For example, we could have three examples using the following arguments:
my_func(x0, std, True)
my_func(x1, prod, False, True, [0, 1, 2])
my_func(x2, var, True, False, 1)
It doesn’t matter how the variations are combined for the examples, as long as every variation for every argument is included in the examples.

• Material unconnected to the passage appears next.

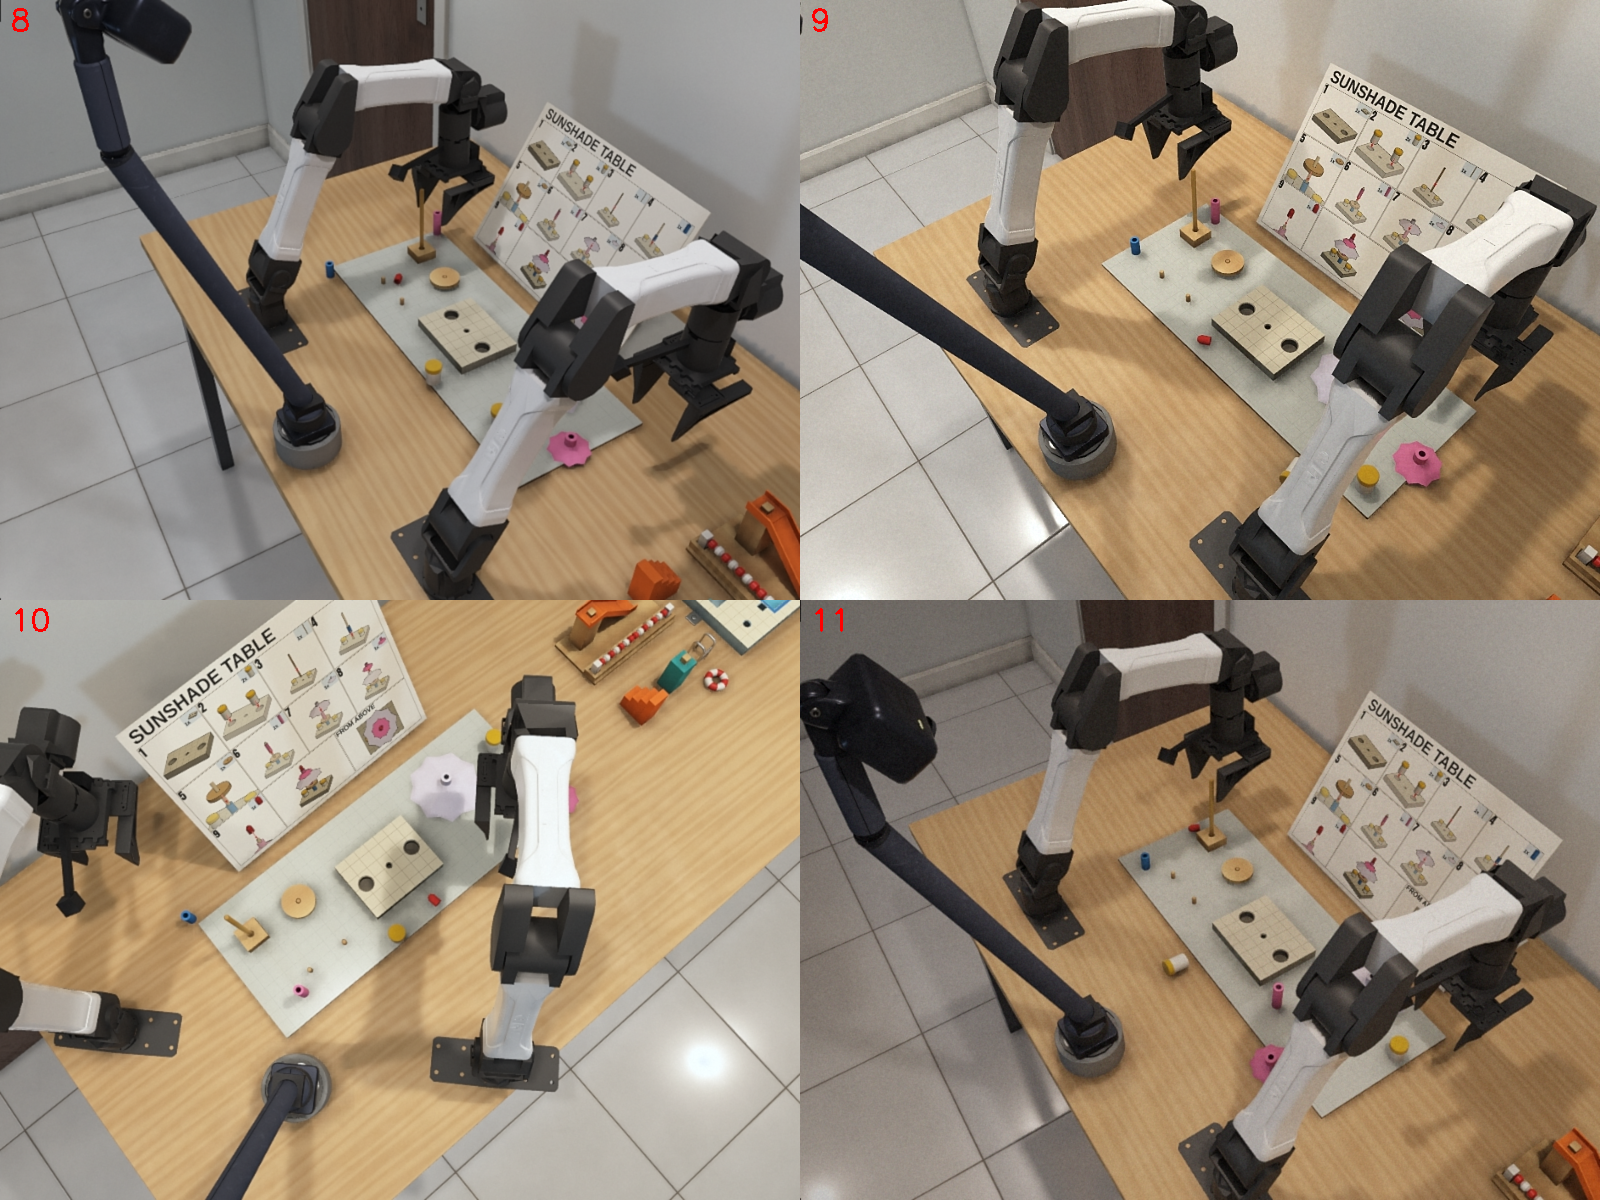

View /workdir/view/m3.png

These three examples procedurally go through the variations from left to right for each argument, but this doesn’t need to be the case if you think other combinations make more sense for the examples.
You can also add more examples if you think some important use cases are missed, this is just a lower limit on the examples that should be included in the docstring!
We’ll next go through some examples to make these 18 points more clear.
ivy.tan#
Functional Examples
The signature for ivy.tan()
is as follows:
def tan(
x: Union[ivy.Array, ivy.NativeArray],
/,
*,
out: Optional[ivy.Array] = None
) -> ivy.Array:
Let’s start with the functional examples, with ivy.Array
instances in the input:
Examples
--------
With ivy.Array
input:
>>> x = ivy.array([0, 1, 2])
>>> y = ivy.tan(x)
>>> print(y)
ivy.array([0., 1.5574077, -2.1850398])
>>> x = ivy.array([0.5, -0.7, 2.4])
>>> y = ivy.zeros(3)
>>> ivy.tan(x, out=y)
>>> print(y)
ivy.array([0.5463025, -0.8422884, -0.91601413])
>>> x = ivy.array([[1.1, 2.2, 3.3],
... [-4.4, -5.5, -6.6]])
>>> ivy.tan(x, out=x)
>>> print(x)
ivy.array([[ 1.9647598, -1.3738229, 0.1597457],
[-3.0963247, 0.9955841, -0.3278579]])
These examples cover points 1, 2, 3, 4 and 5.
Please note that in the above case of x having multi-line input, it is necessary for each line of the input to be separated by a ‘…' so that they can be parsed by the script that tests the examples in the docstrings.
Point 1 is simple to satisfy.
Ignoring the union over ivy.Array
and ivy.NativeArray
which is covered by points 6 and 7, and ignoring the nestable nature of the function which is covered by points 8 and 9, then as far as point 1 is concerned, the input x
only has one possible variation.
It must be an array.
Point 2 is satisfied, as the shape and values of the inputs are varied between each of the three examples.
Point 3 is satisfied, there are no optional inputs (aside from out
) and so this point is irrelevant, and the values and shapes do become increasingly complex.
Point 4 is clearly satisfied, as each of the three examples shown above use the out
argument exactly as explained in point 4.
The return has the same shape
and dtype
as the input, making all three examples possible.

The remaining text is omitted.